La divinité la mieux attestée est Woden[44], couramment identifié à l'Óðinn de la mythologie nordique et au Wodan de la mythologie germanique continentale[45],[46]. Son nom figure, sous la forme Wodnes- ou Wednes, comme premier élément d'un certain nombre de toponymes : Woodnesborough (« le tertre de Woden ») dans le Kent, Wansdyke (« la digue de Woden ») dans le Wiltshire ou Wensley (« la clairière ou le bois de Woden ») dans le Derbyshire[44],[47],[48],[49],[50]. Woden apparaît également comme l'ancêtre légendaire des lignées royales du Kent, d'Est-Anglie, de Mercie et du Wessex, ce qui trahit peut-être un processus d'évhémérisme postérieur à la christianisation[51],[52],[53],[54]. Il est aussi un guérisseur fabuleux dans le Charme des neuf herbes, tout comme son équivalent continental Wodan dans les Formules magiques de Mersebourg[55],[52],[54]. Dans la mesure où Óðinn est également connu sous le nom de Grímnir, il est possible que Woden ait aussi été appelé Grim, un élément qui figure dans d'autres toponymes, comme Grimspound dans le Devon ou Grime's Graves (en) dans le Norfolk[44],[56],[57],[58],[59]. Néanmoins, cette identification n'est pas certaine, et la fréquence élevée des noms en Grim- (deux fois plus nombreux que ceux en Wodnes ou Wednes-) incite à la prudence[56],[59].
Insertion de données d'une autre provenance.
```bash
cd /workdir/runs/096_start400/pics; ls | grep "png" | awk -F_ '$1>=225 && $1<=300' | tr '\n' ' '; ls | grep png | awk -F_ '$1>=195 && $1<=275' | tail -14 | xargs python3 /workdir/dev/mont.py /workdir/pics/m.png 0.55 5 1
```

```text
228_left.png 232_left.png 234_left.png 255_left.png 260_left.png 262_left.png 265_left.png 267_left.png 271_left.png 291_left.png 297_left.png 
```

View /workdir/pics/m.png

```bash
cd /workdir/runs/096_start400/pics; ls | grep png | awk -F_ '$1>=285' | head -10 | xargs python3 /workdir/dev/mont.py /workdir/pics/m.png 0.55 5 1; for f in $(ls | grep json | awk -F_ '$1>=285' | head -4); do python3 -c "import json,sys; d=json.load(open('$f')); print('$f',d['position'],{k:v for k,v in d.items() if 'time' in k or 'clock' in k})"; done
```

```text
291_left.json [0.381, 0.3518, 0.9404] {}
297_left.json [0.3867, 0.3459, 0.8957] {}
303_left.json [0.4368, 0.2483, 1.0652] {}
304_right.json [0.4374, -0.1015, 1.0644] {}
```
Après Woden, la divinité la plus représentée est Thunor, l'équivalent du Thor de la mythologie nordique. Le marteau et la svastika, symbolisant la foudre, sont peut-être ses emblèmes. On les trouve fréquemment dans les tombes anglo-saxonnes, en particulier sur les urnes crématoires[54]. Comme Woden, son nom figure dans de nombreux toponymes, comme Thunderfield (« le champ de Thunor ») dans le Surrey ou Thunores hlæw (« le mont de Thunor ») dans le Kent[56],[60]. Il est souvent associé au mot lēah qui désigne un bois ou une clairière, comme dans Thunderley et Thundersley, dans l'Essex[56],[44].
Une troisième divinité est Tiw, l'équivalent du Týr de la mythologie nordique. Il pourrait s'agir d'une divinité guerrière, bien que dans le poème runique anglo-saxon, la rune tir (ᛏ) soit associée à l'étoile polaire plutôt qu'à un dieu[54]. Lorsque cette rune apparaît sur des armes ou des urnes crématoires, ce pourrait être en référence à Tiw[61]. Son nom est attesté dans des toponymes comme Tuesley (« le bois ou la clairière de Tiw ») dans le Surrey, Tysoe (« la colline de Tiw ») dans le Warwickshire ou Tyesmere (« l'étang de Tiw ») dans le Worcestershire[44],[56],[62],[61].
D'autres divinités sont attestées de manière moins importante. Frig, qui préside peut-être à l'amour ou aux fêtes, pourrait avoir été la déesse la plus importante du panthéon anglo-saxon[54]. Son nom figure peut-être dans les toponymes Frethern, dans le Gloucestershire, et Freefolk, Frobury et Froyle, dans le Hampshire[44],[29],[43]. Un certain Seaxneat occupe la place de Woden en tête de la généalogie des rois d'Essex, et il s'agit peut-être d'une autre divinité, car un texte en vieux saxon mentionne un dieu païen du nom de « Saxnot » que doit renier celui qui aspire au baptême[63],[54]. Les dieux Ingwine et Geat sont respectivement mentionnés dans le poème runique et dans les écrits du moine Asser. Bède le Vénérable cite encore deux autres déesses : Éostre, fêtée au printemps, et Hretha, dont le nom pourrait signifier « gloire »[54],[64].